I walked home, wondering at her mixture of nervousness and confidence, at the fact that she already felt certain she had a permanent place in that house.
At our next lunch date, it was Anand who asked the eager questions. ‘Well? What did you think of her?’
And I replied noncommittally, ‘She seemed very pleasant.’
‘Quite the little housewife, do you mean?’
‘No. Sweet and anxious to please, I meant.’
‘You sound like my mother. She says, “A goodnatured girl. You should count yourself fortunate.” I suppose she asked you to be her friend?’
‘How did you know?’
‘She’s not as stupid as she looks. She said the same to me. “Will you not allow us to be friendly, Anand?”’ He attempted a saccharin, unconvincing falsetto. He frowned. ‘The thin end of the wedge, don’t you see? It would be funny if it weren’t so sad.’
‘Well, at least she’s very good-looking,’ I said defensively.
‘She’s too fat.’
‘I think it rather suits her.’
‘A strong point in her favour, my mother says, to make up for my puniness.’ Anand was sensitive about his height. He said, in a touchy voice, daring one to sympathize with him, ‘Eugenically very sound. Strong, healthy girl like Janaki married to a weakling like me, and we have a chance of strong, healthy children who take after her. The children, you see, are the whole point of this stratagem. I’m an only son and must produce some. My mother has a rather simple approach to these things.
‘You must admit,’ I said rather uncomfortably, ‘that she’d make a very good mother.’
‘Not a doubt in the world. She’s a natural for the part of the Great Earth Mother. But I rather resent being viewed in such an agricultural light.’

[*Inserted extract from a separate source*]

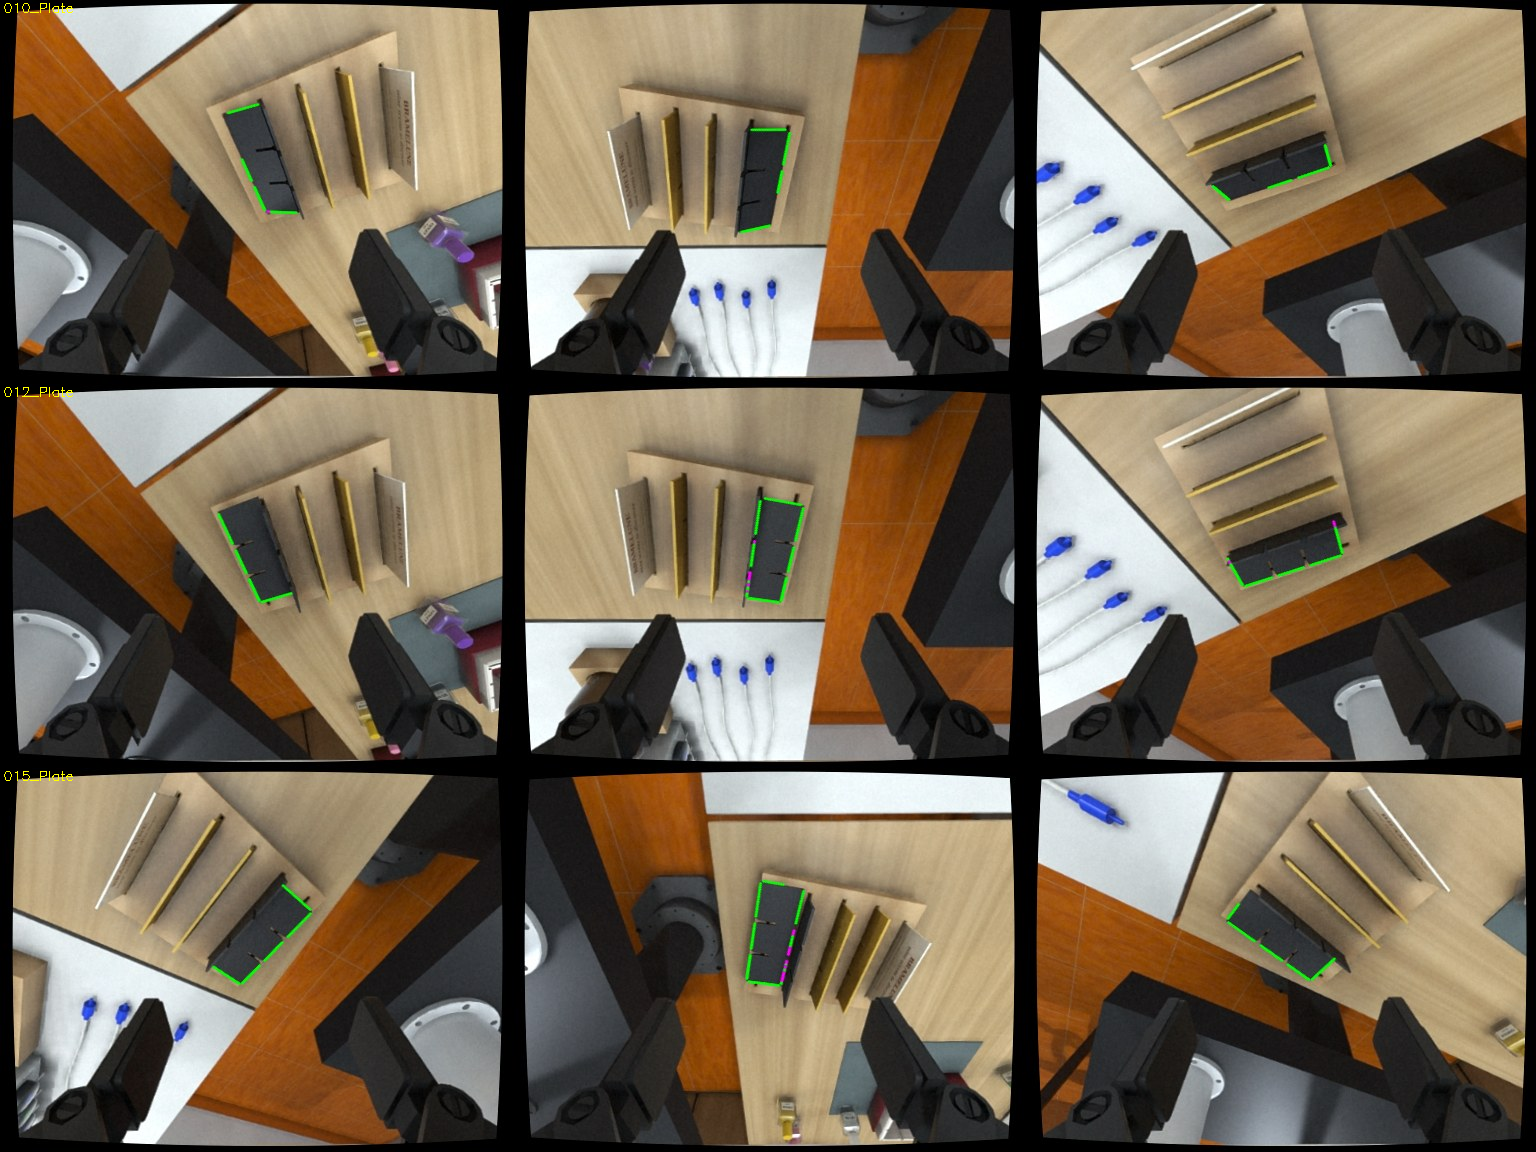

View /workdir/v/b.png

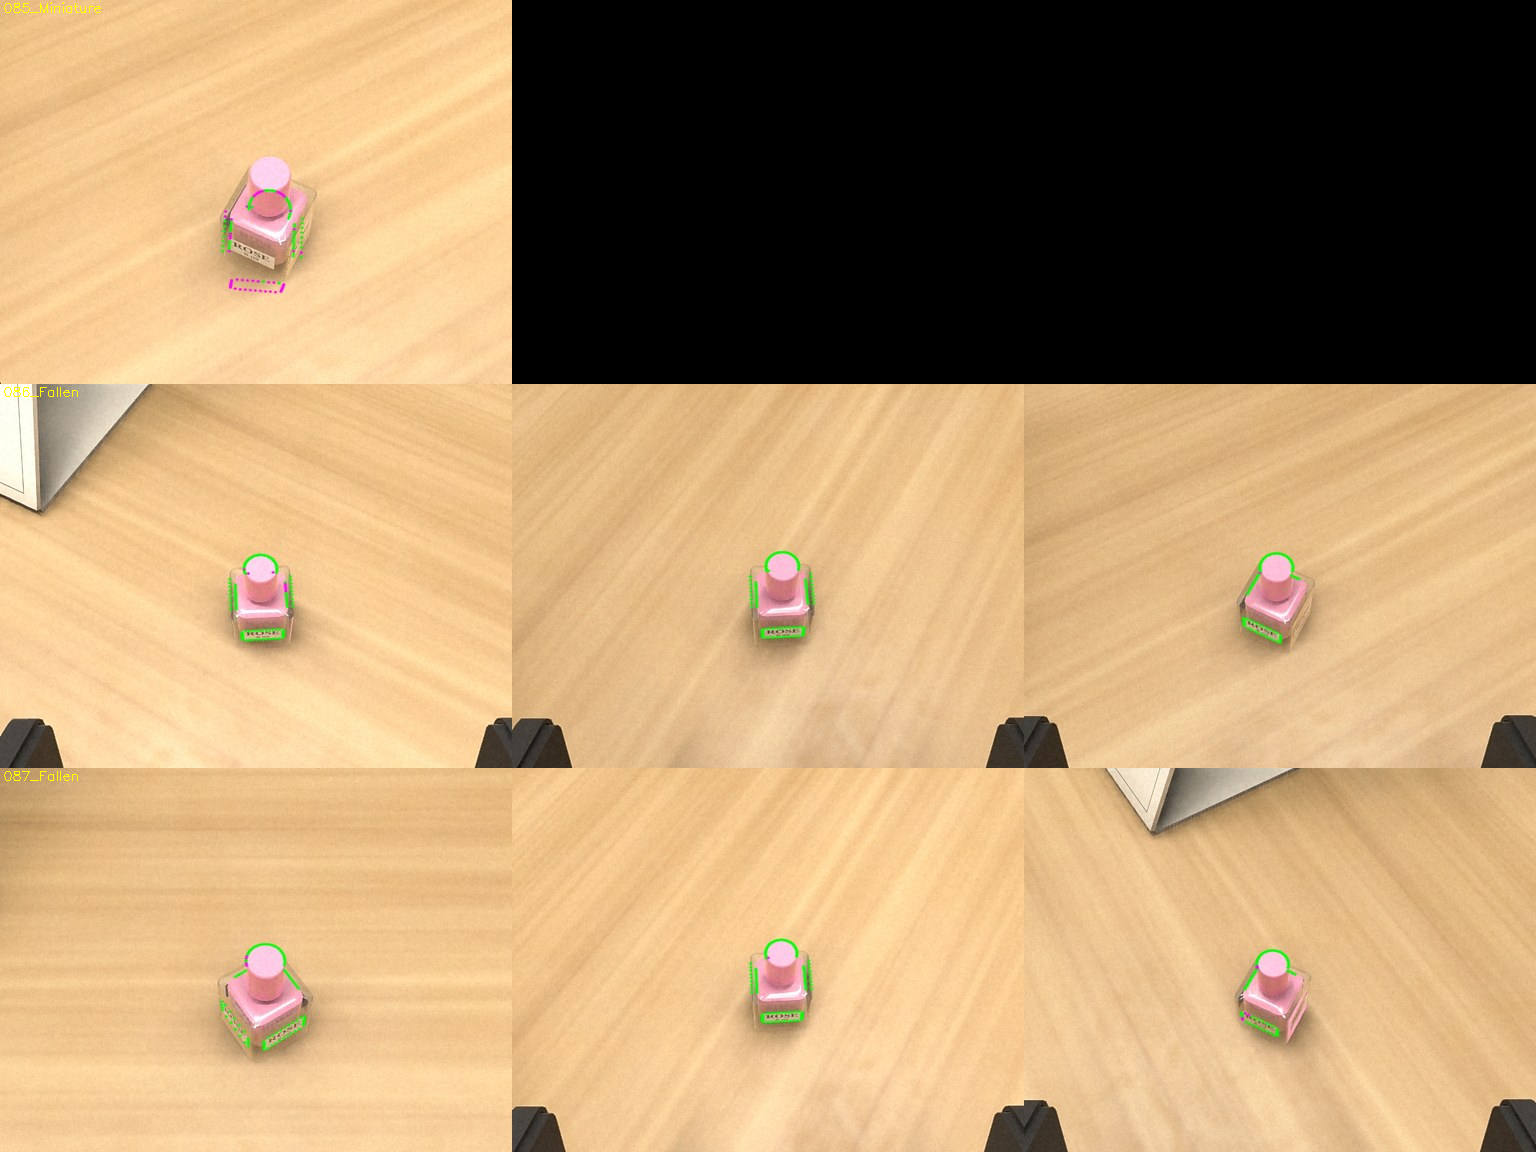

In the weeks that followed, Janaki dominated our conversation at lunchtime, and I had tea with them quite frequently. Sometimes, if Anand was kept late at his office or had to attend a board meeting, Janaki and I would have tea alone, and she would ask hundreds of questions about America, trying, I thought, to build up a picture of Anand’s life there and the background that seemed to influence him so much. She claimed to be uniformly enthusiastic about everything American, and for me it was rather fun, because it made me feel so superior in experience. Once she asked me to teach her to dance, and I was unexpectedly disconcerted. There was something very refreshing about her lack of westernization, and I didn’t want to see her lose it.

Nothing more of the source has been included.